Decision Date28 February 1912
Docket Number3,357-3,364.
Citation194 F. 593
PartiesEMPIRE STATE SURETY CO. v. CARROLL COUNTY et al.
CourtU.S. Court of Appeals — Eighth Circuit

[Copyrighted Material Omitted]

These are appeals from decrees of the Circuit Court which adjudged the claims of the Chicago & Northwestern Railway Company, of Carroll County, Iowa, of George L. McAllister, its treasurer and of the sureties on his bonds against each other, and for preferences in the payment of claims against the First National Bank of Iowa by the receiver of its property. The bank failed on October 17, 1908, owing the Railway Company about $2,000 and the county about $25,000. Its indebtedness to the county arose from the deposit with it between June 15 1908, and October 18, 1908, of county funds by the county treasurer without any order or direction of the county board to make such deposits so that the county treasurer and the sureties on his bonds were liable for any loss the county might sustain by the failure of the bank to pay the debt it incurred on account of these deposits. The term of office of the county treasurer commenced on January 1, 1907, and continued two years. The county board fixed the amount of his bonds at $60,000. In January, 1907, he gave a bond for $25,000 with the Empire State Surety Company as surety and a second bond for $25,000 with the Illinois Surety Company as surety, and in April, 1907, he gave a third bond for $10,000 with John Meyers, William Arts, and Theresia McAllister as sureties. For more than four months before the bank suspended payments it had been, and its officers had known that it was, insolvent. But its credit among those who were not aware of its condition had enabled it during this time to borrow of one to pay another and to continue its business.

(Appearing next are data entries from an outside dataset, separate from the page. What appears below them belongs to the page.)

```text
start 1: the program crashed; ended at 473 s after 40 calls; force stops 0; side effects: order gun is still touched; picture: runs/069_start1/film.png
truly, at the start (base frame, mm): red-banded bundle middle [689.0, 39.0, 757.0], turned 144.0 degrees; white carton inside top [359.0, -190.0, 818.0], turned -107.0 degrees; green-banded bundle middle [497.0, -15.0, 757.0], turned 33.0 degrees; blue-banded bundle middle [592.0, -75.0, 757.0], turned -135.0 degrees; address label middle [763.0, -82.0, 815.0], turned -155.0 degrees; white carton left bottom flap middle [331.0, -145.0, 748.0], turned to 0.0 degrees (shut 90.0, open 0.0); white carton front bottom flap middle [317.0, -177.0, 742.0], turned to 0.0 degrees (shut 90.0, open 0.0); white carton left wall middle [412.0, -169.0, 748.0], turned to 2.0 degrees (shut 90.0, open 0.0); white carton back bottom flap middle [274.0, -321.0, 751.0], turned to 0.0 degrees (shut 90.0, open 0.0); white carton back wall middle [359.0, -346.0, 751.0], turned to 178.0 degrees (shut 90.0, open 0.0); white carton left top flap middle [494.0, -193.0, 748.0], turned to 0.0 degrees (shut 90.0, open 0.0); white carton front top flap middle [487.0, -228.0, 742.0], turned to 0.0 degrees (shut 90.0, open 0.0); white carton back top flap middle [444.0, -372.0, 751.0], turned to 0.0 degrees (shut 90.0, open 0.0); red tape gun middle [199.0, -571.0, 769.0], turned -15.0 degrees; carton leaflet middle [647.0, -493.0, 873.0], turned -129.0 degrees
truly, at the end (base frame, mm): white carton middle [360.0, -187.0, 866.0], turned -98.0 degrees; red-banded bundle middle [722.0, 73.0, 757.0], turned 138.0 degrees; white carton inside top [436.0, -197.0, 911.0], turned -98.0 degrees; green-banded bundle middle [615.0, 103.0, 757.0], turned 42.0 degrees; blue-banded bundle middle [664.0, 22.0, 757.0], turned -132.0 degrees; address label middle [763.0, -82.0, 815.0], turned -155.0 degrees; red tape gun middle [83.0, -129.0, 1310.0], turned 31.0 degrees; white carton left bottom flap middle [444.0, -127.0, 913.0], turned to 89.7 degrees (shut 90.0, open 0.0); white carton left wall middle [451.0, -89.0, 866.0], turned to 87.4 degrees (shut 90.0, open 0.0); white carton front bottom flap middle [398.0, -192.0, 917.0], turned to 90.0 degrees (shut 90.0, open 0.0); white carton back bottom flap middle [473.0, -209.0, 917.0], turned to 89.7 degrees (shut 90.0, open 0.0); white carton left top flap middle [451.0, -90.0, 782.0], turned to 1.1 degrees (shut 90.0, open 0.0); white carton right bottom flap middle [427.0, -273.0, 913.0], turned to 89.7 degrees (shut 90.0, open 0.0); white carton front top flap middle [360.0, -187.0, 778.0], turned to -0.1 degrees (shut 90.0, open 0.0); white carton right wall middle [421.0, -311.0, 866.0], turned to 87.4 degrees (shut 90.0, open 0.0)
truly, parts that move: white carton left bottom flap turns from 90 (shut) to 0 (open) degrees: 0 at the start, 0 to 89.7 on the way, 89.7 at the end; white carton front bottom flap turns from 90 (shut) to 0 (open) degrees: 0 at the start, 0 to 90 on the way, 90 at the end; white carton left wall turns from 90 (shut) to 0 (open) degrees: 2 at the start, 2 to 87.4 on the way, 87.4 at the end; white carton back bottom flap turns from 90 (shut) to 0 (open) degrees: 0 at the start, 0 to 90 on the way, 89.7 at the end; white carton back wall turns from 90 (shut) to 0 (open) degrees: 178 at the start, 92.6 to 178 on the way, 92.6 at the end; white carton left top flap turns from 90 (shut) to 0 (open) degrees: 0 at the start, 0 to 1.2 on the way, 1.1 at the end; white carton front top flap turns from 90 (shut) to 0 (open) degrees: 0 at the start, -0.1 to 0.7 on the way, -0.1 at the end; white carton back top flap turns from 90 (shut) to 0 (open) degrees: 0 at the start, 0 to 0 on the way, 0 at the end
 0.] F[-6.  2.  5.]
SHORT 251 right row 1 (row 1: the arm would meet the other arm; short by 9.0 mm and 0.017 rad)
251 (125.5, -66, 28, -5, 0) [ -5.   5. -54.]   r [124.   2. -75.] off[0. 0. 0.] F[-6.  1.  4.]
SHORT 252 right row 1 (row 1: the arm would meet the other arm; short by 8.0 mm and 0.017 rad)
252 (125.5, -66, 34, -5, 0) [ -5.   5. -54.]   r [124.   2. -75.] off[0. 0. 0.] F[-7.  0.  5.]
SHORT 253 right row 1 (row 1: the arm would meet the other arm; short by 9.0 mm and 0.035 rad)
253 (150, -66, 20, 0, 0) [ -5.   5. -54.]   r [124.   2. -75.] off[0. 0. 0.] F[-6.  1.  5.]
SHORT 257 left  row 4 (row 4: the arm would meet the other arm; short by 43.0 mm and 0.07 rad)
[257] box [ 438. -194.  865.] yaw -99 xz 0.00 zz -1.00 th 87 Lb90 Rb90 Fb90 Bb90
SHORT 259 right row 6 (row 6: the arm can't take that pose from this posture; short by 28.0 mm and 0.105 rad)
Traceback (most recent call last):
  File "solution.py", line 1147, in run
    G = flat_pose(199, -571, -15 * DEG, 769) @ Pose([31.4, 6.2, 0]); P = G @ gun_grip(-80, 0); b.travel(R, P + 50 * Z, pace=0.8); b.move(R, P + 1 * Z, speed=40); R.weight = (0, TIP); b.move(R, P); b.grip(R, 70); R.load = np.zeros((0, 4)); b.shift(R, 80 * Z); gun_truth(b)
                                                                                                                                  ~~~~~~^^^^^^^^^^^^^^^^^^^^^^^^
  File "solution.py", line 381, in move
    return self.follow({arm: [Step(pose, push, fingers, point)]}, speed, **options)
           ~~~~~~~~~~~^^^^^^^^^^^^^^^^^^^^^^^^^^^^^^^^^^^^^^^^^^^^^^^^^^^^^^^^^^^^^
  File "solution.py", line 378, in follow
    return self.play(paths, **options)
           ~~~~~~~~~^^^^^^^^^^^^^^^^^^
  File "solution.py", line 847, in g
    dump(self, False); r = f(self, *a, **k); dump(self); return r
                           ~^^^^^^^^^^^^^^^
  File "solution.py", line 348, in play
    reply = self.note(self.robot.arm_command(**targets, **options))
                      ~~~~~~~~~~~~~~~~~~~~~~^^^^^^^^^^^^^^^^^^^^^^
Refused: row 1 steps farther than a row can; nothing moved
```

When it finally failed on October 17, 1908, it still had on hand $5,912.05 and the Surety Companies and the Railway Company respectively claimed that this was money paid into the bank by them after the bank officers knew that it was insolvent and that it could not repay the money thus paid into the bank by them, and that this money, therefore, became a trust fund which they were entitled to have applied to the payment of their claims in preference to the payment of the claims of other creditors.

In this state of the case, the Chicago & Northwestern Railway Company, on January 18, 1909, exhibited its bill in equity in the court below against the bank and Fowler, the receiver of its property, to secure a preference over other creditors in the payment of its claim against the bank. Thereupon, in April, 1909, the Empire State Surety Company and the Illinois Surety Company brought their bill in the same court against Carroll county, the First National Bank of Carroll, I. W. Fowler, the receiver of the property of this bank, George L. McAllister, the county treasurer, and John Meyers, William Arts, and Theresia McAllister, the sureties on his bond for $10,000, and prayed for an adjudication of the amount due to the county of Carroll from the bank, that the individual sureties be adjudged to be liable with the surety companies to pay their just share of the amount of the treasurer's debt to the county, and that the receiver of the bank be adjudged to pay this amount out of the proceeds of its property in preference to the payment of claims of other creditors. The Illinois Company subsequently discovered that McAllister, the principal named in the bond, never signed it, and thereupon it withdrew as complainant, became a defendant, and answered the bill of the Empire Company and denied all liability on its bond. Before the final hearing of these two suits the Railway Company was made a party in the suit of the Empire Company, all the parties to the latter suit were made parties to the suit of the Railway Company, and the two suits were by consent and by order of the court consolidated for final hearing. They were afterwards heard and decided by the Circuit Court, and decrees were rendered on the same day to the effect, among other things: (1) That the Illinois Company was liable on its bond for its just share of the debt of the treasurer to the county; (2) that the individual sureties were not liable for any part of that debt; (3) that the Chicago & Northwestern Railway Company was entitled to the payment in preference to other creditors of a balance of $1,895.80 out of the property of the bank; and (4) that the two surety companies were entitled to payment out of the property of the bank in preference to other creditors of $3,132.21. These conclusions are now assailed on every side by proper appeals in the cases in hand which demand their review by this court.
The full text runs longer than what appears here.